– El se quedó otros quinientos para su uso personal, lo que, después de cuarenta y un años, nos da un total de cuatrocientos noventa y dos mil dólares -dijo Ray-. Haz las cuentas tú mismo. Si nos llevamos medio millón entonces, sólo pueden quedar unos ocho mil dólares.
Gilbert se acercó a Ray y le clavó el cañón de la pistola bajo la barbilla, con fuerza.
– ¡Maldita sea! ¡Sé que había más y lo quiero! Y voy a volarte la cabeza en el acto si no me lo das.
– Matarme no te servirá de nada. Si me matas, pierdes la oportunidad -dijo Ray sin moverse-. Si falta algo, es posible que lo encuentre. Sé cómo trabajaba la cabeza de Johnny. Y tú no tienes ni idea sobre su forma de administrarse.
– Encontré la chapa, ¿no?
– Sólo porque te hablé de ella. Jamás la habrías encontrado sin mí -dijo Ray.
Gilbert apartó la pistola con cara de pocos amigos. Sus movimientos eran espasmódicos.
– Oye el plan. Me llevo a Laura conmigo. Preséntate mañana con algo o morirá, ¿me has entendido?
– Oye, vamos. Sé razonable. Necesito tiempo -dijo Ray.
– Mañana.
– Haré lo que pueda, pero no te prometo nada.
– Yo sí. O me traes el dinero o se va al otro barrio.
– ¿Cómo te encontraré?
– No te preocupes por eso.
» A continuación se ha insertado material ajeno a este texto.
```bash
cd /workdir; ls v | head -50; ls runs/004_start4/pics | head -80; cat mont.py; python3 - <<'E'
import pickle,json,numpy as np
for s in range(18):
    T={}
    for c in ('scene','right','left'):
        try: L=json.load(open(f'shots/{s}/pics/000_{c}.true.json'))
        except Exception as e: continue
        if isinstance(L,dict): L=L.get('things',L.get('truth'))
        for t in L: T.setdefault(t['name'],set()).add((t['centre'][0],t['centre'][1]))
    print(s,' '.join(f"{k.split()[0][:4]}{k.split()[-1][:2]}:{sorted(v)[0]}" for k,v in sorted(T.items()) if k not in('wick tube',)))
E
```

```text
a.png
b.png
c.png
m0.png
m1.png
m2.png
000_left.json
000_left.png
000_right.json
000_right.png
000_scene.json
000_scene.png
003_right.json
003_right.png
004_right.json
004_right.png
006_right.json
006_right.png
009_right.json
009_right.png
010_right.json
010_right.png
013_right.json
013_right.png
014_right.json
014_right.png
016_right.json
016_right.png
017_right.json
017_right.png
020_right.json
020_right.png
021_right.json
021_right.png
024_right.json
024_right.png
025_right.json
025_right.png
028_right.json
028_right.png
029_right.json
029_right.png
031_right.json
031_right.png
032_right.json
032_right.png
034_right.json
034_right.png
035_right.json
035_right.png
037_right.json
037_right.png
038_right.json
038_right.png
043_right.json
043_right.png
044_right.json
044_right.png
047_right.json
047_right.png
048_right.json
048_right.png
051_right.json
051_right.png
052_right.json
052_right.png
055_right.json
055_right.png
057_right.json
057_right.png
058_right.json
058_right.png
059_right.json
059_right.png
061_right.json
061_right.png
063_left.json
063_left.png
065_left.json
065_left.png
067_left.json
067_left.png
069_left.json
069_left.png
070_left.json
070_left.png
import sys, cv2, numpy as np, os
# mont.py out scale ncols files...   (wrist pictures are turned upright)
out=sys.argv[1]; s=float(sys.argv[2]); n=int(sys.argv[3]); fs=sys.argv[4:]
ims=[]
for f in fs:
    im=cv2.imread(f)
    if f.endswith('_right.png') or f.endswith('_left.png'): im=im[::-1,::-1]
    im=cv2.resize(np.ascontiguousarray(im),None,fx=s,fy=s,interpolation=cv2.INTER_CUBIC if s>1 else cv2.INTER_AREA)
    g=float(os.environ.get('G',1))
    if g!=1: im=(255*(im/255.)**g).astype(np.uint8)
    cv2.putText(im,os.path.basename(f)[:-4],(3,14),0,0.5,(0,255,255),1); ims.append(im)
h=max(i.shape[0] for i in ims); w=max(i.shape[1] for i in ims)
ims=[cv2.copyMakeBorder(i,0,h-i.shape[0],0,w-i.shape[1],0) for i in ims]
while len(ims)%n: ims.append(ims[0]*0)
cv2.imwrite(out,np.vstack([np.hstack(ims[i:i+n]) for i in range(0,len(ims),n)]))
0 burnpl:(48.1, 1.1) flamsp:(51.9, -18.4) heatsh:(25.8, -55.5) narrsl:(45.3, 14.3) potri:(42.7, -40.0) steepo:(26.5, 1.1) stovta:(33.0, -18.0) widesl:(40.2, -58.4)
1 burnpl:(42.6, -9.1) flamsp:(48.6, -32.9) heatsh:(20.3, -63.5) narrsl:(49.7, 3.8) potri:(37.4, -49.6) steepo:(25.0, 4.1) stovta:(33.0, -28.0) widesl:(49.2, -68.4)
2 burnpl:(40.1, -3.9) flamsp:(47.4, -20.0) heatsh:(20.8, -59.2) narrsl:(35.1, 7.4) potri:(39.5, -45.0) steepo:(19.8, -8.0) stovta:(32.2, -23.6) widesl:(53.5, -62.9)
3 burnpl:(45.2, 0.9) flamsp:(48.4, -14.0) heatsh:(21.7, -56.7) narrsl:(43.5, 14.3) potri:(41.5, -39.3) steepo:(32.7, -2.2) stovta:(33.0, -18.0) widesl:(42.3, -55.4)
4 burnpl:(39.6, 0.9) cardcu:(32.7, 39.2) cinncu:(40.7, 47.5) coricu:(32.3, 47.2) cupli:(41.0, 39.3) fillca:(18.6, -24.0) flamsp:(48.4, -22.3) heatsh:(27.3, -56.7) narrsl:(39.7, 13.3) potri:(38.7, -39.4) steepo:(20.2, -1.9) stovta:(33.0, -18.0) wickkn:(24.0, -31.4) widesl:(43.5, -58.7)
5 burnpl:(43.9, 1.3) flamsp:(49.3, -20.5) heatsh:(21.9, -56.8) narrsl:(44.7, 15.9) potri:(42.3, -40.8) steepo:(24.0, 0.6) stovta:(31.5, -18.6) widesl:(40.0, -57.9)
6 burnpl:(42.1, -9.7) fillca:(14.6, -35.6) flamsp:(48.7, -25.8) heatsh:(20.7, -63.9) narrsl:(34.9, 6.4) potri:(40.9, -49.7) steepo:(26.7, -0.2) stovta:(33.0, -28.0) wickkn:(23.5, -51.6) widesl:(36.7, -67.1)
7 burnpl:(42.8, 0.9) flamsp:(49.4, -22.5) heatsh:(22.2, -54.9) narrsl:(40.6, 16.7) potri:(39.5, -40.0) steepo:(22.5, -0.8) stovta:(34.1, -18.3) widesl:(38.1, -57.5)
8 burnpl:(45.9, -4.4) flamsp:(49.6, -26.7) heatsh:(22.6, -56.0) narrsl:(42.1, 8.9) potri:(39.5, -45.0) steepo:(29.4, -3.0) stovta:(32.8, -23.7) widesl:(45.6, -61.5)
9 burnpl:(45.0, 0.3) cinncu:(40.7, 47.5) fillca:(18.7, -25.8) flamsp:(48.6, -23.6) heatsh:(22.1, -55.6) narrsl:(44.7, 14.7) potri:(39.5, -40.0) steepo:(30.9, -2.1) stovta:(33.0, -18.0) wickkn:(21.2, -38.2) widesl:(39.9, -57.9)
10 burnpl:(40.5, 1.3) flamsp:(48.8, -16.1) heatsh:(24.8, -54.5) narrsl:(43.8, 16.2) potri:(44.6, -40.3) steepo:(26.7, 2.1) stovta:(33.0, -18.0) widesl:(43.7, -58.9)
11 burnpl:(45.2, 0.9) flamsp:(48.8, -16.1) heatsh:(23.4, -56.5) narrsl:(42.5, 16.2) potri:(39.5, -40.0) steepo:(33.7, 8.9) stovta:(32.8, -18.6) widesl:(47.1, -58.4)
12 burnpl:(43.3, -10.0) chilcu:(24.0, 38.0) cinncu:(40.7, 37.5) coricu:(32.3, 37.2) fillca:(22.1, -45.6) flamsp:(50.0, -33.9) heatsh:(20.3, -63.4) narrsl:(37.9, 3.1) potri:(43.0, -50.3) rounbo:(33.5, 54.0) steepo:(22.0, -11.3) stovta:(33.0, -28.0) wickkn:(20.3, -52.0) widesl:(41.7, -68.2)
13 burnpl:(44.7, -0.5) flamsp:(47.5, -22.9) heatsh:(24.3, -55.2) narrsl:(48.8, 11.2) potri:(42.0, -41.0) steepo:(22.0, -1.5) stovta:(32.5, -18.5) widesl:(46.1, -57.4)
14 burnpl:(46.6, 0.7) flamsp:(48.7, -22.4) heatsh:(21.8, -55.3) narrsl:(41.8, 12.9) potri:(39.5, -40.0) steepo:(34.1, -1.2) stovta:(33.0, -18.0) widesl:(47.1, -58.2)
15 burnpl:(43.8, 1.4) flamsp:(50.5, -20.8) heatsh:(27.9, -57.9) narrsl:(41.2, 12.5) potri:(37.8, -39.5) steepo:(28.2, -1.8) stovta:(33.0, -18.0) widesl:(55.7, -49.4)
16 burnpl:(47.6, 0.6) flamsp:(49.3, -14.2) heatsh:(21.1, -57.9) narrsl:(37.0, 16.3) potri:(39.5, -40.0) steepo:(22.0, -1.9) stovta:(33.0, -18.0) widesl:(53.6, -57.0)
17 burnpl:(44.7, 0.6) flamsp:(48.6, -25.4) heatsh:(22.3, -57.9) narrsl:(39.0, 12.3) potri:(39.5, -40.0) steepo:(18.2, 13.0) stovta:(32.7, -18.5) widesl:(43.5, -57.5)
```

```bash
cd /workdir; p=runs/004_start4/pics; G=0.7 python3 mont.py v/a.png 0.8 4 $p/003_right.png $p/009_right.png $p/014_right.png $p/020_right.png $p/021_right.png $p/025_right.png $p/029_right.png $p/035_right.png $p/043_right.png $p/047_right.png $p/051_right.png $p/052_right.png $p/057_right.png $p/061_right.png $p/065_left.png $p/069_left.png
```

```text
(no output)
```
Ya te encontraré yo -dijo Gilbert.
Helen hizo una mueca y se frotó las nudosas manos.
– ¿Qué le pasa a usted?
– Otra vez me ha dado la artritis. Me duele.
– ¿Quiere que se la cure? Yo se la curo en un santiamén con esto -dijo Gilbert, agitando la pistola. Se volvió hacia Ray. Helen levantó la mano para llamar su atención-. Qué.
– Ya llevo sentada demasiado rato. Lo malo de la vejez es que no puedes hacer lo mismo más de cinco minutos seguidos. Quisiera levantarme y espero que no le importe.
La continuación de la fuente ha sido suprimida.